Am 12. Januar 1927 in Breslau geboren, erlebte er schon als Kind Antisemitismus und Getto. Nicht nur den Vater verlor er im KZ, auch ein Bruder und eine Schwester kamen in der Nazizeit um. Am 16. Januar 1945 von der Roten Armee aus einem Arbeitslager bei Tschenstochau befreit, siedelte Bubis in den Westen um, wo er sich nach Tätigkeit im südwestdeutschen Edelmetallhandel in Frankfurt niederließ und Immobilienkaufmann wurde. Als die Städtischen Bühnen dort Anfang der 80er Jahre ein Stück von Rainer Werner Fassbinder mit der zentralen Rolle eines «jüdischen Spekulanten» uraufführen wollten, scheute der eher besonnene Mann nicht davor zurück, zusammen mit jungen Mitgliedern der jüdischen Gemeinde die Bühne zu besetzen.

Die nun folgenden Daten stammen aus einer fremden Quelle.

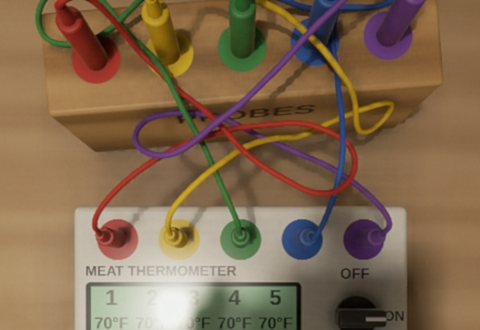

Die Jüdische Gemeinde in Deutschland ist während der Amtszeit von Bubis stark gewachsen. In den vergangenen sieben Jahren hat sie sich durch Zuzug vieler Juden aus Osteuropa von gut 25.000 auf knapp 80.000 verdoppelt. In einem orthodoxen Elternhaus aufgewachsen, gehörte Bubis aber auch religiös eher zu den Liberalen. In die Synagoge ging er selten, es kam schon einmal vor, dass ihm der Rabbiner eine Standpauke hält: «Wenn sich andere nicht an die Gebote halten, wissen sie es nicht besser. Aber Du weißt es.»